Helpful Tips for Making Black Sesame and Chocolate Financier Cake
- Use the right pan for the job: Refer to the above information and pan substitution ideas to pick the right pan for baking this financier cake. The instructions to make individually sized financiers are also included in the recipe below.
- Make sure those black sesame seeds are toasted: It’s impossible to tell by sight whether black sesame seeds are toasted. They’re usually sold raw, so you should make sure to toast them and let them cool fully before you use them in this recipe. Toasted sesame seeds have a much deeper, more interesting flavor, which is what makes this financier cake so delicious!
- Don’t be afraid of making brown butter: If you’ve never made it before, browning butter might sound like an intimidating task.
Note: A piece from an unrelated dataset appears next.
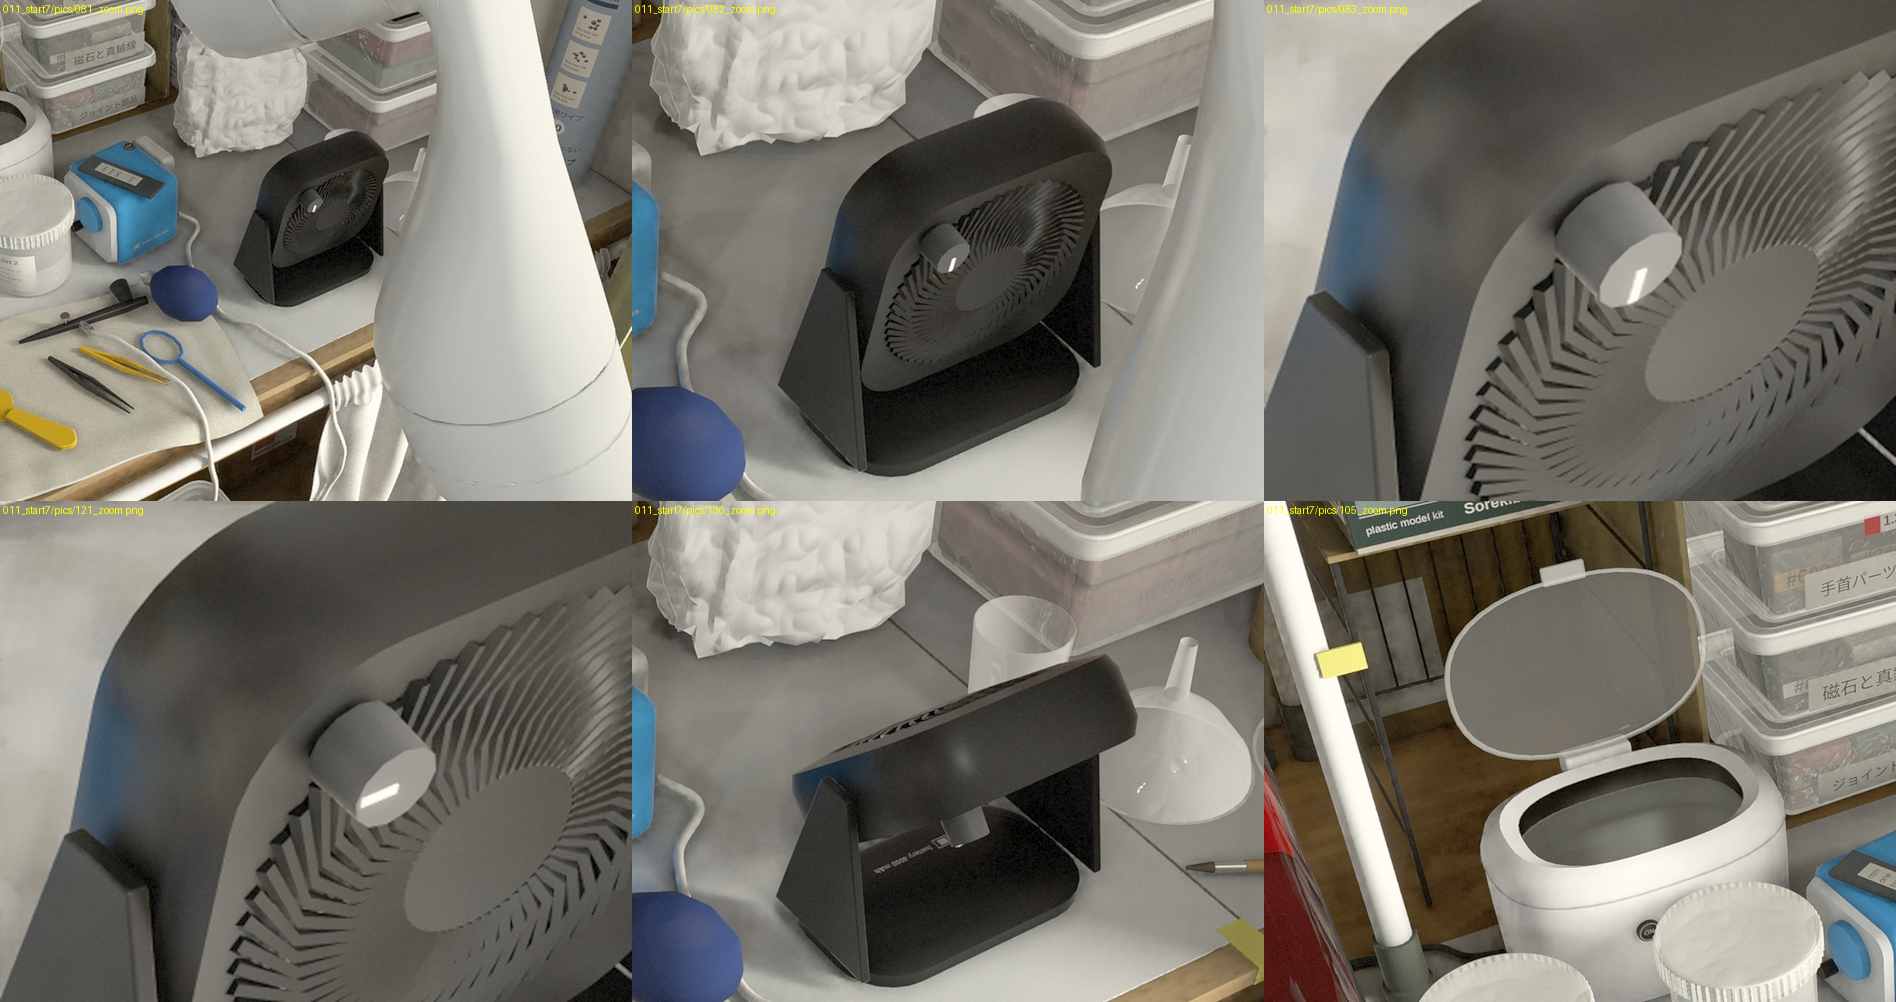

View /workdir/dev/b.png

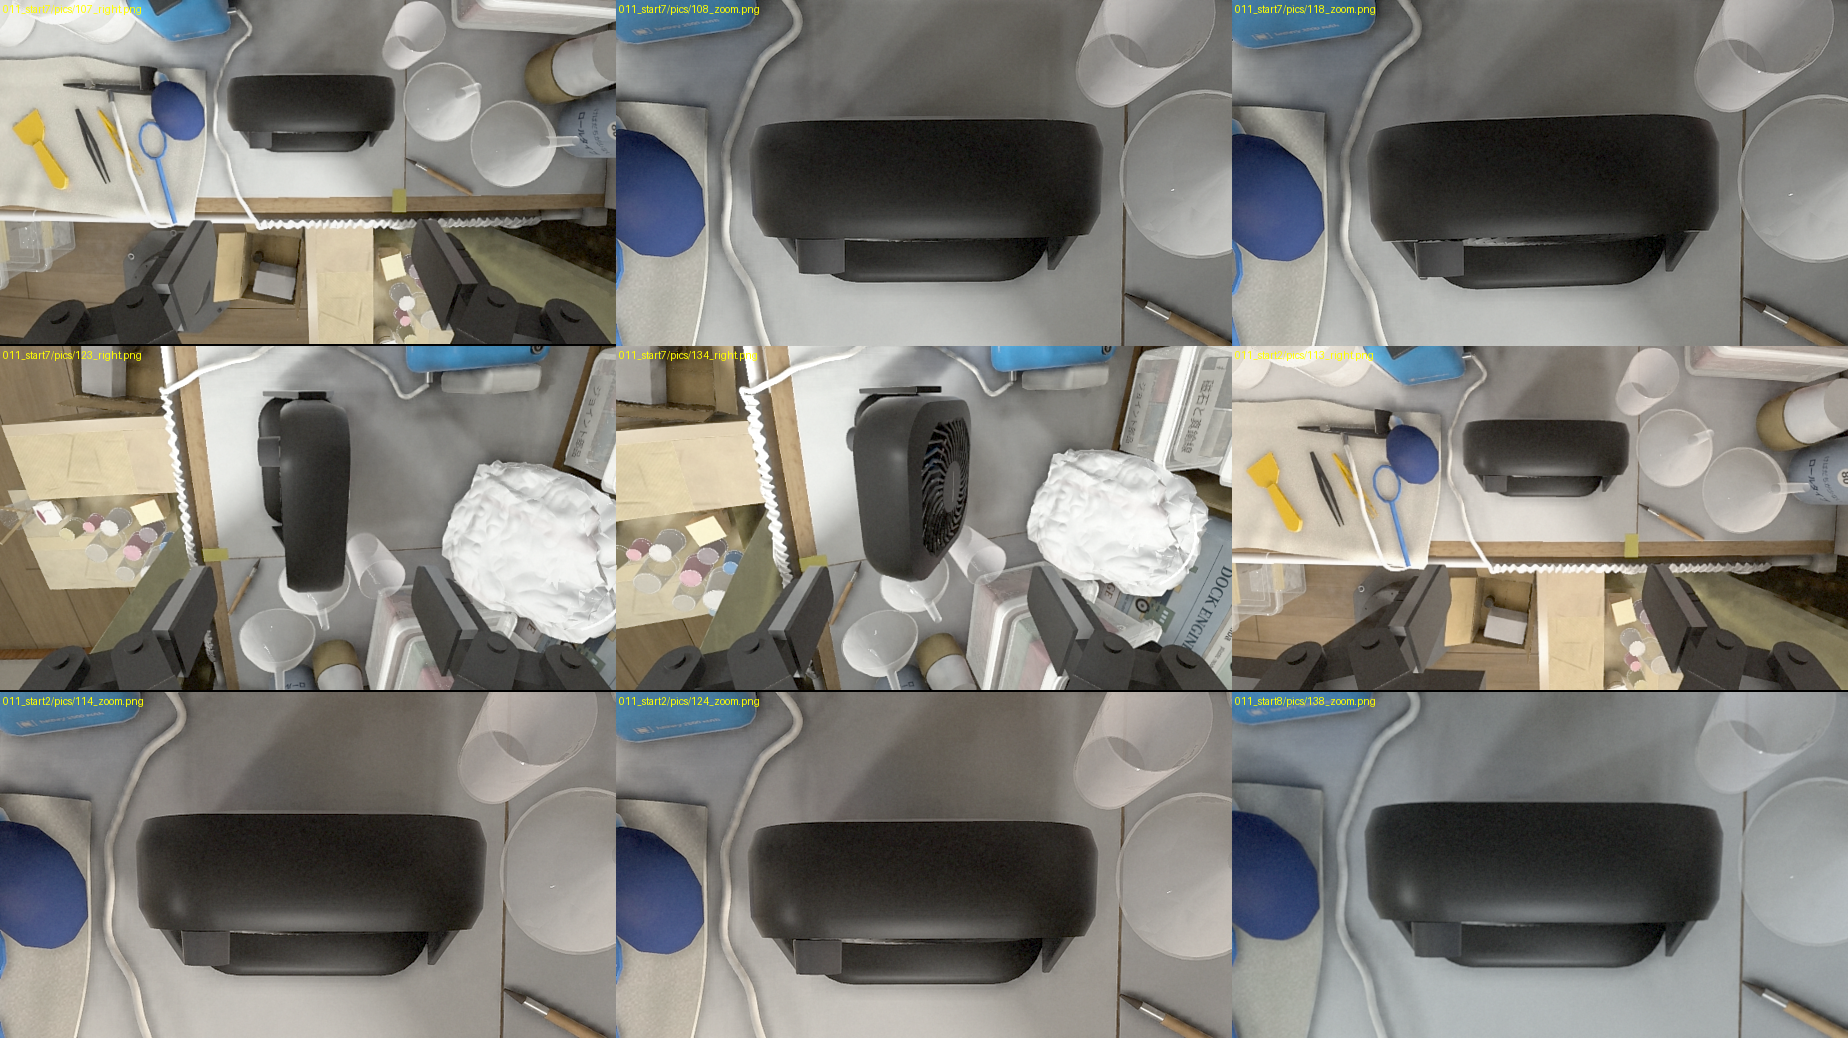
Yet it’s really easy: simply make sure to use a stainless pan to melt the butter, as the light color will allow you to monitor the butter color easily. Stay close to the stove throughout (the process takes only a few minutes!) and use your nose: brown butter has an amazingly enticing, very distinctive nutty aroma, so when you start smelling it, it means your butter is almost done! Refer to the recipe below for detailed instructions.
- Combine brown butter with canola oil to create a cake that remains moist and tender for days: This is a tip I picked up from Chef Demers. Combining brown butter with canola oil allows the financier cake to stay soft and moist for days. That, along with the chocolate ganache coating, makes this cake a perfect make-ahead treat. Simply Let the cake cool completely, coat it with the ganache and sprinkle with sesame seeds, let it set, and store the cake in an airtight container or under a cake dome at room temperature for up to 3 days. Garnish with candied lemon zest right before serving, if using.
- Use the best dark chocolate you can afford: You should always use quality dark chocolate in desserts. Quality dark chocolate has a high cacao content, a low sugar content, has few additives or overall ingredients, and no added flavors or preservatives. Quality chocolate is also made with cocoa nibs roasted at a low temperature, which enhances the unique flavors of cacao beans, which have different profiles depending on where they were harvested (like grapes for wine!). Quality dark chocolate melts more easily, has a better flavor, and preserves a gorgeous shine when it is turned into a ganache. My favorite dark chocolates for baking are Valrhona’s Guanaja Dark Chocolate, Callebaut’s Dark Bittersweet Chips, and Cacao Barry’s Ocoa Discs.